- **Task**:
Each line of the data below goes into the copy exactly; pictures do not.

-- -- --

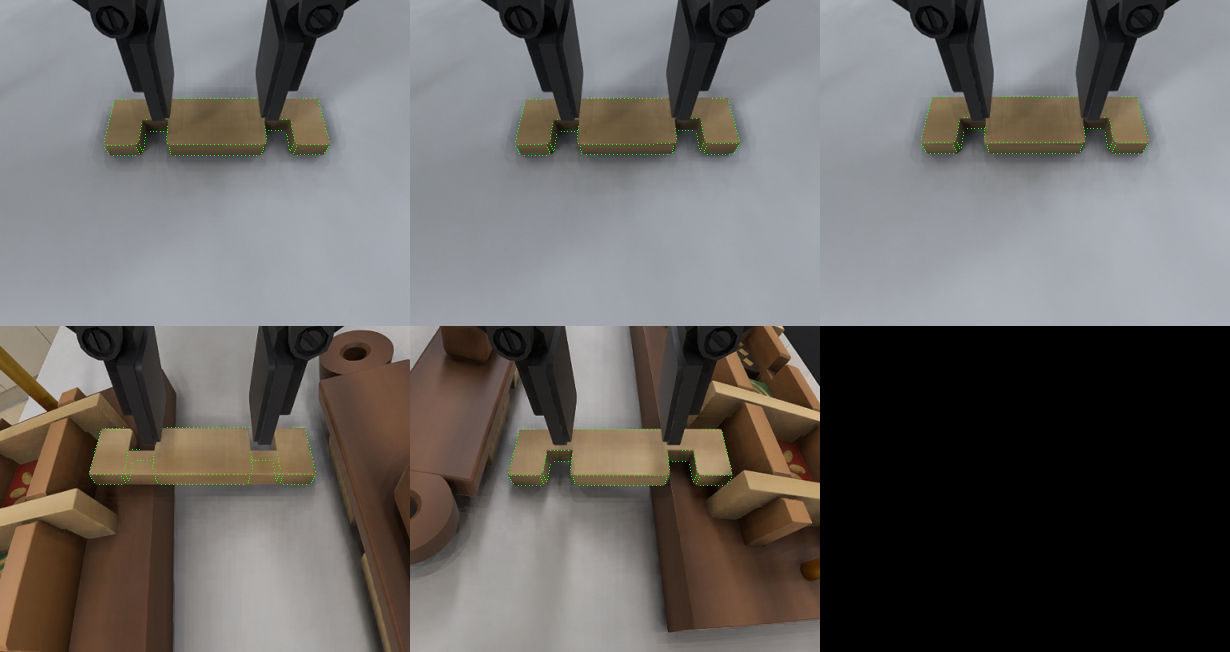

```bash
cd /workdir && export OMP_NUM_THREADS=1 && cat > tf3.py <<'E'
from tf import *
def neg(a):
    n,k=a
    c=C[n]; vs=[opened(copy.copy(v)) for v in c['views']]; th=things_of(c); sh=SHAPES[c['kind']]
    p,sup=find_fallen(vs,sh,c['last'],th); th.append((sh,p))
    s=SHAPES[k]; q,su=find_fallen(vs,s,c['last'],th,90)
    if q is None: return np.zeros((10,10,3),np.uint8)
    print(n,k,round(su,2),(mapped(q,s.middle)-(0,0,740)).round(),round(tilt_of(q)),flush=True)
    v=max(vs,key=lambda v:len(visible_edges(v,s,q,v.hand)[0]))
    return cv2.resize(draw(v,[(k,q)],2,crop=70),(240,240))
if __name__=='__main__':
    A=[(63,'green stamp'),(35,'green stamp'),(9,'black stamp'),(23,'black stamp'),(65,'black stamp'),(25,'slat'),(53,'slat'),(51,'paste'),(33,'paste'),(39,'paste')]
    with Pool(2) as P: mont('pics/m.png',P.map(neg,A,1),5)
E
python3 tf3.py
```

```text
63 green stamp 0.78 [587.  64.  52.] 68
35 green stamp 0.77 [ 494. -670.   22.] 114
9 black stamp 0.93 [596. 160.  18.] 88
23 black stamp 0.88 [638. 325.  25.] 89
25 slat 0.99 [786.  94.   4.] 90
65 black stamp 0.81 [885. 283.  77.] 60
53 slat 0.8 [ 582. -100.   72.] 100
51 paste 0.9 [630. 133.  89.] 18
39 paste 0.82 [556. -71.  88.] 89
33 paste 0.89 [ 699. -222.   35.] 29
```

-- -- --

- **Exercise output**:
```bash
cd /workdir && export OMP_NUM_THREADS=1 && cat > tf3.py <<'E'
from tf import *
def neg(a):
    n,k=a
    c=C[n]; vs=[opened(copy.copy(v)) for v in c['views']]; th=things_of(c); sh=SHAPES[c['kind']]
    p,sup=find_fallen(vs,sh,c['last'],th); th.append((sh,p))
    s=SHAPES[k]; q,su=find_fallen(vs,s,c['last'],th,90)
    if q is None: return np.zeros((10,10,3),np.uint8)
    print(n,k,round(su,2),(mapped(q,s.middle)-(0,0,740)).round(),round(tilt_of(q)),flush=True)
    v=max(vs,key=lambda v:len(visible_edges(v,s,q,v.hand)[0]))
    return cv2.resize(draw(v,[(k,q)],2,crop=70),(240,240))
if __name__=='__main__':
    A=[(63,'green stamp'),(35,'green stamp'),(9,'black stamp'),(23,'black stamp'),(65,'black stamp'),(25,'slat'),(53,'slat'),(51,'paste'),(33,'paste'),(39,'paste')]
    with Pool(2) as P: mont('pics/m.png',P.map(neg,A,1),5)
E
python3 tf3.py
```

```text
63 green stamp 0.78 [587.  64.  52.] 68
35 green stamp 0.77 [ 494. -670.   22.] 114
9 black stamp 0.93 [596. 160.  18.] 88
23 black stamp 0.88 [638. 325.  25.] 89
25 slat 0.99 [786.  94.   4.] 90
65 black stamp 0.81 [885. 283.  77.] 60
53 slat 0.8 [ 582. -100.   72.] 100
51 paste 0.9 [630. 133.  89.] 18
39 paste 0.82 [556. -71.  88.] 89
33 paste 0.89 [ 699. -222.   35.] 29
```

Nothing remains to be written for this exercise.